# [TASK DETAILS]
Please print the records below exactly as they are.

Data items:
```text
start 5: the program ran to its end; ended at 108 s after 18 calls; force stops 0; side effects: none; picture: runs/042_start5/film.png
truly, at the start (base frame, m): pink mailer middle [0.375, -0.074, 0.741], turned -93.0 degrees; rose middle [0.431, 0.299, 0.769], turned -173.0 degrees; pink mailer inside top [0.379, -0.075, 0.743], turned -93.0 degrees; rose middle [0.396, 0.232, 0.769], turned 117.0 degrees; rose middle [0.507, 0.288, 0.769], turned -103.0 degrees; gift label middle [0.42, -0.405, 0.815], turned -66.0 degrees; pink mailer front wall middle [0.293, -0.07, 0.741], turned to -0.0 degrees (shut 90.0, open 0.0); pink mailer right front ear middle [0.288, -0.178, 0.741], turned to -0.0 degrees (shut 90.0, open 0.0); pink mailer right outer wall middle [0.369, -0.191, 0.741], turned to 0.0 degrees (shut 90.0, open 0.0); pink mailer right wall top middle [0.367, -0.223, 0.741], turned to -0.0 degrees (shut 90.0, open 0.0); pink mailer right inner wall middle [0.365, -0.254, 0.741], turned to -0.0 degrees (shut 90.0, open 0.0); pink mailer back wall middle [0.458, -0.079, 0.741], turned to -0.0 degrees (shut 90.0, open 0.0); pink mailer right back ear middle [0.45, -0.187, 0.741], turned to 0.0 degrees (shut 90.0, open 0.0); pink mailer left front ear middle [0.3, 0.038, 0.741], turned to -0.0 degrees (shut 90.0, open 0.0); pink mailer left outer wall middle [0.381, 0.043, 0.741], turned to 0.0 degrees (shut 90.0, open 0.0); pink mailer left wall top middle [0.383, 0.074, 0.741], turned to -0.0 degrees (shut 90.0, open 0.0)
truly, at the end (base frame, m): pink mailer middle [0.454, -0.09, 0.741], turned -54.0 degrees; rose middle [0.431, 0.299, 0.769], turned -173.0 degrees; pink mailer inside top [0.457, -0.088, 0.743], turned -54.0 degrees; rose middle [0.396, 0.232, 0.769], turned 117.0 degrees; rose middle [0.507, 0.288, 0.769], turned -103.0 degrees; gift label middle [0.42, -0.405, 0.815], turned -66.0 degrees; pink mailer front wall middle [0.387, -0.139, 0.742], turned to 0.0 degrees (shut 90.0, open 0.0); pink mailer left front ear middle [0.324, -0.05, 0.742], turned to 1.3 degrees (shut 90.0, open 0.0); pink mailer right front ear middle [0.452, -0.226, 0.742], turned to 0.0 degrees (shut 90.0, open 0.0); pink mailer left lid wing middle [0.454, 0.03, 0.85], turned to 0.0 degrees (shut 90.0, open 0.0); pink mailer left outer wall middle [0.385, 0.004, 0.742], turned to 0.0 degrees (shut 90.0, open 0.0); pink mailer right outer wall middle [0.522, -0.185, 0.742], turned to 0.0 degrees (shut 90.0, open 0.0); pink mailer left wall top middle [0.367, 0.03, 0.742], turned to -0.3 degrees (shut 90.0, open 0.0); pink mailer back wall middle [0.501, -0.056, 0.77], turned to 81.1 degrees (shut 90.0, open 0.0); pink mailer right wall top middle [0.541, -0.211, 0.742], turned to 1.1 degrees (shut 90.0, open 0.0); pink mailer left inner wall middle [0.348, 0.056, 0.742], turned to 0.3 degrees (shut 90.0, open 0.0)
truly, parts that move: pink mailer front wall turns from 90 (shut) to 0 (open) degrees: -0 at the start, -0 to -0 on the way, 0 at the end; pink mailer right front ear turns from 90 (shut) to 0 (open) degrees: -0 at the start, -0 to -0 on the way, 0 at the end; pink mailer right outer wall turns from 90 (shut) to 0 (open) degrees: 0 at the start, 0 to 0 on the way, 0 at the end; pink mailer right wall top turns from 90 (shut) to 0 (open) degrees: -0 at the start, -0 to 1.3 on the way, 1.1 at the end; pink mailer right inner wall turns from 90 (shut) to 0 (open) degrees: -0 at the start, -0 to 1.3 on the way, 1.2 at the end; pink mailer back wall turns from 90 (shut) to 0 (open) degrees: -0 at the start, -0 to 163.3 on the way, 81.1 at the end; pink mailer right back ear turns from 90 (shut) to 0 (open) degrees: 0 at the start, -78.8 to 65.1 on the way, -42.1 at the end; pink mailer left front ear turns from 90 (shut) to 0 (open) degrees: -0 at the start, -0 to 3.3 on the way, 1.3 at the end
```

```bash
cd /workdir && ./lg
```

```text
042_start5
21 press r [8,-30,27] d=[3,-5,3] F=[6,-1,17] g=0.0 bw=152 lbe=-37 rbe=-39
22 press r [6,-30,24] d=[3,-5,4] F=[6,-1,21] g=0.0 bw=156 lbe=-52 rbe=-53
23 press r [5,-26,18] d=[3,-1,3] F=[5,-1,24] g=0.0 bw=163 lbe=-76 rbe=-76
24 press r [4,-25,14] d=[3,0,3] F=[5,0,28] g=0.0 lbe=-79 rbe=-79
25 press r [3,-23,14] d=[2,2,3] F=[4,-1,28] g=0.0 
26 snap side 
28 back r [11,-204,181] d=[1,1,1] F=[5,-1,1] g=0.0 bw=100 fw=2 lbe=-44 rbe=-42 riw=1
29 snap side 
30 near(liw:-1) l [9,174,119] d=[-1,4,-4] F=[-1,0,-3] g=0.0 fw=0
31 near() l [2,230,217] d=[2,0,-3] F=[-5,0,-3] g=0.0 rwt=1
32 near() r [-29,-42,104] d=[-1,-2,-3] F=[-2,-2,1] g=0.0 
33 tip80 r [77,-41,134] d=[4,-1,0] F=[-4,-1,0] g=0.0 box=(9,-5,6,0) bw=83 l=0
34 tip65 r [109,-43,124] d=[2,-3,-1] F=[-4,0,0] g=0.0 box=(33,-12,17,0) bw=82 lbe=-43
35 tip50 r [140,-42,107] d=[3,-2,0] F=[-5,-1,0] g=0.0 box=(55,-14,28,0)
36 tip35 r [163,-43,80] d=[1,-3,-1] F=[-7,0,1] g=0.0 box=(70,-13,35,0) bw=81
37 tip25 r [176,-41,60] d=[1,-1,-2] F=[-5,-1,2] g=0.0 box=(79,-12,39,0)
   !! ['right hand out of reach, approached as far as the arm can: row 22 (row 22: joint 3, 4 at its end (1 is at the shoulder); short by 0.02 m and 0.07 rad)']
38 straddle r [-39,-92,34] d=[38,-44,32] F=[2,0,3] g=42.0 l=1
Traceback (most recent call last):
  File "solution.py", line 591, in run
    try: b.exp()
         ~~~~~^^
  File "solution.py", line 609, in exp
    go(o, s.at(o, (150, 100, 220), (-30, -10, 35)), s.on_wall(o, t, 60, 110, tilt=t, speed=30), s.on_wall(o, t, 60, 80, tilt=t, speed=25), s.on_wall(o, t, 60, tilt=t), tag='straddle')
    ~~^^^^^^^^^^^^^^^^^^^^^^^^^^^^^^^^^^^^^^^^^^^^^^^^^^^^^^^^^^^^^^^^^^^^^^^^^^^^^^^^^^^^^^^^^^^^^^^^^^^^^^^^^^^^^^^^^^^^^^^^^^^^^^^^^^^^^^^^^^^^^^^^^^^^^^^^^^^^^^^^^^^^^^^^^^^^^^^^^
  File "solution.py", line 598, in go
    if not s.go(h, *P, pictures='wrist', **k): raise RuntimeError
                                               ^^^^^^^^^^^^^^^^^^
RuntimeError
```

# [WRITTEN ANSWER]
```text
start 5: the program ran to its end; ended at 108 s after 18 calls; force stops 0; side effects: none; picture: runs/042_start5/film.png
truly, at the start (base frame, m): pink mailer middle [0.375, -0.074, 0.741], turned -93.0 degrees; rose middle [0.431, 0.299, 0.769], turned -173.0 degrees; pink mailer inside top [0.379, -0.075, 0.743], turned -93.0 degrees; rose middle [0.396, 0.232, 0.769], turned 117.0 degrees; rose middle [0.507, 0.288, 0.769], turned -103.0 degrees; gift label middle [0.42, -0.405, 0.815], turned -66.0 degrees; pink mailer front wall middle [0.293, -0.07, 0.741], turned to -0.0 degrees (shut 90.0, open 0.0); pink mailer right front ear middle [0.288, -0.178, 0.741], turned to -0.0 degrees (shut 90.0, open 0.0); pink mailer right outer wall middle [0.369, -0.191, 0.741], turned to 0.0 degrees (shut 90.0, open 0.0); pink mailer right wall top middle [0.367, -0.223, 0.741], turned to -0.0 degrees (shut 90.0, open 0.0); pink mailer right inner wall middle [0.365, -0.254, 0.741], turned to -0.0 degrees (shut 90.0, open 0.0); pink mailer back wall middle [0.458, -0.079, 0.741], turned to -0.0 degrees (shut 90.0, open 0.0); pink mailer right back ear middle [0.45, -0.187, 0.741], turned to 0.0 degrees (shut 90.0, open 0.0); pink mailer left front ear middle [0.3, 0.038, 0.741], turned to -0.0 degrees (shut 90.0, open 0.0); pink mailer left outer wall middle [0.381, 0.043, 0.741], turned to 0.0 degrees (shut 90.0, open 0.0); pink mailer left wall top middle [0.383, 0.074, 0.741], turned to -0.0 degrees (shut 90.0, open 0.0)
truly, at the end (base frame, m): pink mailer middle [0.454, -0.09, 0.741], turned -54.0 degrees; rose middle [0.431, 0.299, 0.769], turned -173.0 degrees; pink mailer inside top [0.457, -0.088, 0.743], turned -54.0 degrees; rose middle [0.396, 0.232, 0.769], turned 117.0 degrees; rose middle [0.507, 0.288, 0.769], turned -103.0 degrees; gift label middle [0.42, -0.405, 0.815], turned -66.0 degrees; pink mailer front wall middle [0.387, -0.139, 0.742], turned to 0.0 degrees (shut 90.0, open 0.0); pink mailer left front ear middle [0.324, -0.05, 0.742], turned to 1.3 degrees (shut 90.0, open 0.0); pink mailer right front ear middle [0.452, -0.226, 0.742], turned to 0.0 degrees (shut 90.0, open 0.0); pink mailer left lid wing middle [0.454, 0.03, 0.85], turned to 0.0 degrees (shut 90.0, open 0.0); pink mailer left outer wall middle [0.385, 0.004, 0.742], turned to 0.0 degrees (shut 90.0, open 0.0); pink mailer right outer wall middle [0.522, -0.185, 0.742], turned to 0.0 degrees (shut 90.0, open 0.0); pink mailer left wall top middle [0.367, 0.03, 0.742], turned to -0.3 degrees (shut 90.0, open 0.0); pink mailer back wall middle [0.501, -0.056, 0.77], turned to 81.1 degrees (shut 90.0, open 0.0); pink mailer right wall top middle [0.541, -0.211, 0.742], turned to 1.1 degrees (shut 90.0, open 0.0); pink mailer left inner wall middle [0.348, 0.056, 0.742], turned to 0.3 degrees (shut 90.0, open 0.0)
truly, parts that move: pink mailer front wall turns from 90 (shut) to 0 (open) degrees: -0 at the start, -0 to -0 on the way, 0 at the end; pink mailer right front ear turns from 90 (shut) to 0 (open) degrees: -0 at the start, -0 to -0 on the way, 0 at the end; pink mailer right outer wall turns from 90 (shut) to 0 (open) degrees: 0 at the start, 0 to 0 on the way, 0 at the end; pink mailer right wall top turns from 90 (shut) to 0 (open) degrees: -0 at the start, -0 to 1.3 on the way, 1.1 at the end; pink mailer right inner wall turns from 90 (shut) to 0 (open) degrees: -0 at the start, -0 to 1.3 on the way, 1.2 at the end; pink mailer back wall turns from 90 (shut) to 0 (open) degrees: -0 at the start, -0 to 163.3 on the way, 81.1 at the end; pink mailer right back ear turns from 90 (shut) to 0 (open) degrees: 0 at the start, -78.8 to 65.1 on the way, -42.1 at the end; pink mailer left front ear turns from 90 (shut) to 0 (open) degrees: -0 at the start, -0 to 3.3 on the way, 1.3 at the end
```

```bash
cd /workdir && ./lg
```

```text
042_start5
21 press r [8,-30,27] d=[3,-5,3] F=[6,-1,17] g=0.0 bw=152 lbe=-37 rbe=-39
22 press r [6,-30,24] d=[3,-5,4] F=[6,-1,21] g=0.0 bw=156 lbe=-52 rbe=-53
23 press r [5,-26,18] d=[3,-1,3] F=[5,-1,24] g=0.0 bw=163 lbe=-76 rbe=-76
24 press r [4,-25,14] d=[3,0,3] F=[5,0,28] g=0.0 lbe=-79 rbe=-79
25 press r [3,-23,14] d=[2,2,3] F=[4,-1,28] g=0.0 
26 snap side 
28 back r [11,-204,181] d=[1,1,1] F=[5,-1,1] g=0.0 bw=100 fw=2 lbe=-44 rbe=-42 riw=1
29 snap side 
30 near(liw:-1) l [9,174,119] d=[-1,4,-4] F=[-1,0,-3] g=0.0 fw=0
31 near() l [2,230,217] d=[2,0,-3] F=[-5,0,-3] g=0.0 rwt=1
32 near() r [-29,-42,104] d=[-1,-2,-3] F=[-2,-2,1] g=0.0 
33 tip80 r [77,-41,134] d=[4,-1,0] F=[-4,-1,0] g=0.0 box=(9,-5,6,0) bw=83 l=0
34 tip65 r [109,-43,124] d=[2,-3,-1] F=[-4,0,0] g=0.0 box=(33,-12,17,0) bw=82 lbe=-43
35 tip50 r [140,-42,107] d=[3,-2,0] F=[-5,-1,0] g=0.0 box=(55,-14,28,0)
36 tip35 r [163,-43,80] d=[1,-3,-1] F=[-7,0,1] g=0.0 box=(70,-13,35,0) bw=81
37 tip25 r [176,-41,60] d=[1,-1,-2] F=[-5,-1,2] g=0.0 box=(79,-12,39,0)
   !! ['right hand out of reach, approached as far as the arm can: row 22 (row 22: joint 3, 4 at its end (1 is at the shoulder); short by 0.02 m and 0.07 rad)']
38 straddle r [-39,-92,34] d=[38,-44,32] F=[2,0,3] g=42.0 l=1
Traceback (most recent call last):
  File "solution.py", line 591, in run
    try: b.exp()
         ~~~~~^^
  File "solution.py", line 609, in exp
    go(o, s.at(o, (150, 100, 220), (-30, -10, 35)), s.on_wall(o, t, 60, 110, tilt=t, speed=30), s.on_wall(o, t, 60, 80, tilt=t, speed=25), s.on_wall(o, t, 60, tilt=t), tag='straddle')
    ~~^^^^^^^^^^^^^^^^^^^^^^^^^^^^^^^^^^^^^^^^^^^^^^^^^^^^^^^^^^^^^^^^^^^^^^^^^^^^^^^^^^^^^^^^^^^^^^^^^^^^^^^^^^^^^^^^^^^^^^^^^^^^^^^^^^^^^^^^^^^^^^^^^^^^^^^^^^^^^^^^^^^^^^^^^^^^^^^^^
  File "solution.py", line 598, in go
    if not s.go(h, *P, pictures='wrist', **k): raise RuntimeError
                                               ^^^^^^^^^^^^^^^^^^
RuntimeError
```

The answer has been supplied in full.